The FCA suggests the forward sterling rate published by the Bank of England as an example of market expectations, but lenders are not bound to use it. In its feedback and final rules on the MMR (PS12/16) it also notes that most lenders currently take account of interest rate rises when assessing affordability, so the decision to compel them to apply a stress test “will not have a significant impact on current market practice”.

While intermediaries’ uncertainty about how adoption of the MMR rules will pan out for their clients is probably understandable, lenders’ uncertainty about their adoption and concern about the stress tests in particular is more worrying. It seems to suggest at the very least that they don’t know what to expect as they take specific approaches to the tests.

Some lenders are taking no chances.

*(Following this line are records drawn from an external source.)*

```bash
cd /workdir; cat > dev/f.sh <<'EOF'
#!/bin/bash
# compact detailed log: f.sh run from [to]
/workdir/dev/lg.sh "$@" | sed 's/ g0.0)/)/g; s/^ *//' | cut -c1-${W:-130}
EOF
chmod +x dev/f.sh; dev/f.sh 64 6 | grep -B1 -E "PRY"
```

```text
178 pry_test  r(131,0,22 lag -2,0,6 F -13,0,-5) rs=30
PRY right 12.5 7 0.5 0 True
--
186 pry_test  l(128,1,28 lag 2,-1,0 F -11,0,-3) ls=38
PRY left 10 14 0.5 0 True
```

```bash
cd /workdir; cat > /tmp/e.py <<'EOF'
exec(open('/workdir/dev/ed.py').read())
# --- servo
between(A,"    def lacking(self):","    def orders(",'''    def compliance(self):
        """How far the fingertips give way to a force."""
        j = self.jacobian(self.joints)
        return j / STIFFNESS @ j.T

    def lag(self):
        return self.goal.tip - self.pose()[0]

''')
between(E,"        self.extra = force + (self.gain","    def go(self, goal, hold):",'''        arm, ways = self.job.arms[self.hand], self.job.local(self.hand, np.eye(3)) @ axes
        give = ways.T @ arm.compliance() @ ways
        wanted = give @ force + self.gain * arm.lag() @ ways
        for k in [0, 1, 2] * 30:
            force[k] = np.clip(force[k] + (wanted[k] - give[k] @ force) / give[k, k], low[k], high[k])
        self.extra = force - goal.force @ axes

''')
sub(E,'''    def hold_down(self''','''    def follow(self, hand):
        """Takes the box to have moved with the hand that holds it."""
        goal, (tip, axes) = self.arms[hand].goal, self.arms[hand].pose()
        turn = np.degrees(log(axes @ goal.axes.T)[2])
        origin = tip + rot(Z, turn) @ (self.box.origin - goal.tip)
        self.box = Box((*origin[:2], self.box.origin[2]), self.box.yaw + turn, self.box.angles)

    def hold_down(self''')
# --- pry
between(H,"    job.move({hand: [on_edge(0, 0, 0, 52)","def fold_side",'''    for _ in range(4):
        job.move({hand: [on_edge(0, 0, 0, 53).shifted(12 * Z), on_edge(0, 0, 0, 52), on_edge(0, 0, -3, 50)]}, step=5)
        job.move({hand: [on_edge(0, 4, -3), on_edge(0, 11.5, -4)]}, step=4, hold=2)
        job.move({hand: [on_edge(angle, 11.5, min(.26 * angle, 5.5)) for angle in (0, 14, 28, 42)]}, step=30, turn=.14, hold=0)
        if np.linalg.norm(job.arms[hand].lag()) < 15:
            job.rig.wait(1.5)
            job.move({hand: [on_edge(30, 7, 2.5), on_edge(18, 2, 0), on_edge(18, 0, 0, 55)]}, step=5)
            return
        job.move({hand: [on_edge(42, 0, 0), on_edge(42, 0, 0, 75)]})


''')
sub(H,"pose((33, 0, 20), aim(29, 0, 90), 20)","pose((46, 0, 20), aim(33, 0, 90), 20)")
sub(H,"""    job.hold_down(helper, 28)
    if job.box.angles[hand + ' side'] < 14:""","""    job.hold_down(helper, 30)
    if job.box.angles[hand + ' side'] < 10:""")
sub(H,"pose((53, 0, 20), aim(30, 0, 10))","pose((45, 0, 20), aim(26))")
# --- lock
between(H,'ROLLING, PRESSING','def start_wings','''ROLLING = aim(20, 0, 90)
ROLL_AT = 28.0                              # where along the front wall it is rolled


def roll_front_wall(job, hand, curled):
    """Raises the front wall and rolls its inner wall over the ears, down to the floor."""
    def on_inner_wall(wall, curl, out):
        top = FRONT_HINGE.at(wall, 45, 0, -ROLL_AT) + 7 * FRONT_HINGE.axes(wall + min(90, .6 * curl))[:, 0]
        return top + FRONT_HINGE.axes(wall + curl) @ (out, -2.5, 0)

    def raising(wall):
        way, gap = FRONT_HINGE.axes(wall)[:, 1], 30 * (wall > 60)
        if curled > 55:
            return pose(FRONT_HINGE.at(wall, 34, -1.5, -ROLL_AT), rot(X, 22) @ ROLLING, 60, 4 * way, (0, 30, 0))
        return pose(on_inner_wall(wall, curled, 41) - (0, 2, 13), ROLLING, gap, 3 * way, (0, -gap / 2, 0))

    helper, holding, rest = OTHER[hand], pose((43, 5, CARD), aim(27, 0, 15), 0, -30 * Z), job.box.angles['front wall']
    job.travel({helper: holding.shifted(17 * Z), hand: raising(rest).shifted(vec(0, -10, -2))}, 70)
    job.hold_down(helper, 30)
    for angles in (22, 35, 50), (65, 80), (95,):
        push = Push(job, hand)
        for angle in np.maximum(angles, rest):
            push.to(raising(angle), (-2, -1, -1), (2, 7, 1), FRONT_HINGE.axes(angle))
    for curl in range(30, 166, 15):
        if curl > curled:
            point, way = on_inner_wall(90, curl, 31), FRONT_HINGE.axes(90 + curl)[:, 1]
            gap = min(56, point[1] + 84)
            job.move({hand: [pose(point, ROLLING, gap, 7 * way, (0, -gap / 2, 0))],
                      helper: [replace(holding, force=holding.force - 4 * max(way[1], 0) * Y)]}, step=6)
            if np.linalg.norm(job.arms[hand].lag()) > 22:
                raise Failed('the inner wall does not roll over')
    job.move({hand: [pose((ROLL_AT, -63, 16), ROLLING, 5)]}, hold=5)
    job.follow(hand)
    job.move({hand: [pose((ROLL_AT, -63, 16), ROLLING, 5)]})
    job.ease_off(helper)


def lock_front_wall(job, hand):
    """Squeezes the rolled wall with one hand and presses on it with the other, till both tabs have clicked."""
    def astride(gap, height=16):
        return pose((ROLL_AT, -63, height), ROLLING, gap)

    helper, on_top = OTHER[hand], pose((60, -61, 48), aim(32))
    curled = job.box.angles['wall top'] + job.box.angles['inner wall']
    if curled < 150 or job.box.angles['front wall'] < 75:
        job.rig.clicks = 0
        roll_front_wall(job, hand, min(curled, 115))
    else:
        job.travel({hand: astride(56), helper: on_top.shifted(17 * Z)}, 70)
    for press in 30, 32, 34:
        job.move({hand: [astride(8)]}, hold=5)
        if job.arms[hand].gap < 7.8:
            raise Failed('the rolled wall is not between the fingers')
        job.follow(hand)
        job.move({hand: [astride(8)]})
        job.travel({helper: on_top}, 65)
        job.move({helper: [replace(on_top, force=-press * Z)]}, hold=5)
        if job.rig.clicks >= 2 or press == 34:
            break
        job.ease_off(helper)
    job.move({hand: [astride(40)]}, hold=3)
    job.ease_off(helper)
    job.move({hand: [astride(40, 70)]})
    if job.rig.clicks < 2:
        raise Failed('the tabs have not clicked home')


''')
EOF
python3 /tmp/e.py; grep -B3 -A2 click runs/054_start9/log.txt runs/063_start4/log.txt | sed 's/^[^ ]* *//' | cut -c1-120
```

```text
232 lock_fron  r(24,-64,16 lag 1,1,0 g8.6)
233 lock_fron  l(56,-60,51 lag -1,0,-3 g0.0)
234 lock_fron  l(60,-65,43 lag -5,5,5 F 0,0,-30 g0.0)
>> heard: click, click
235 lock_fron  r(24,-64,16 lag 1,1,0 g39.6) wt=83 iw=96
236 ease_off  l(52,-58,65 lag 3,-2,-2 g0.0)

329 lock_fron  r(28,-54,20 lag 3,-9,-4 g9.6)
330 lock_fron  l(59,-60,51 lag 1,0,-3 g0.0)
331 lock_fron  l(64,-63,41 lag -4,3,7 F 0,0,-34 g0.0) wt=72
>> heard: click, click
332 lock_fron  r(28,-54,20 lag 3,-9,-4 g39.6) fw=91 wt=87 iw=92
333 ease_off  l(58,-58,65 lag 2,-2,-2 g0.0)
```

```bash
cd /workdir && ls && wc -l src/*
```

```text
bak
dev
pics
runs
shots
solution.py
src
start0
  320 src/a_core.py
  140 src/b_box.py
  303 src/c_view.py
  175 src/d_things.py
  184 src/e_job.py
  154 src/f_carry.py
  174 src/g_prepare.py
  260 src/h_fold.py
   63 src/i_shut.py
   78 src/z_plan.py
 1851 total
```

One unnamed lender is reported to have said that it will apply the forward sterling rate on the basis it is the only example given by the FCA. It believes that if other lenders rely on other bases it could have a major impact on the market.

So will the stress test have a significant effect or not? Gone are the days of simple income multiples and most lenders will have already built their affordability criteria into their mortgage calculators and are in the process of incorporating the stress tests if they have not already done so.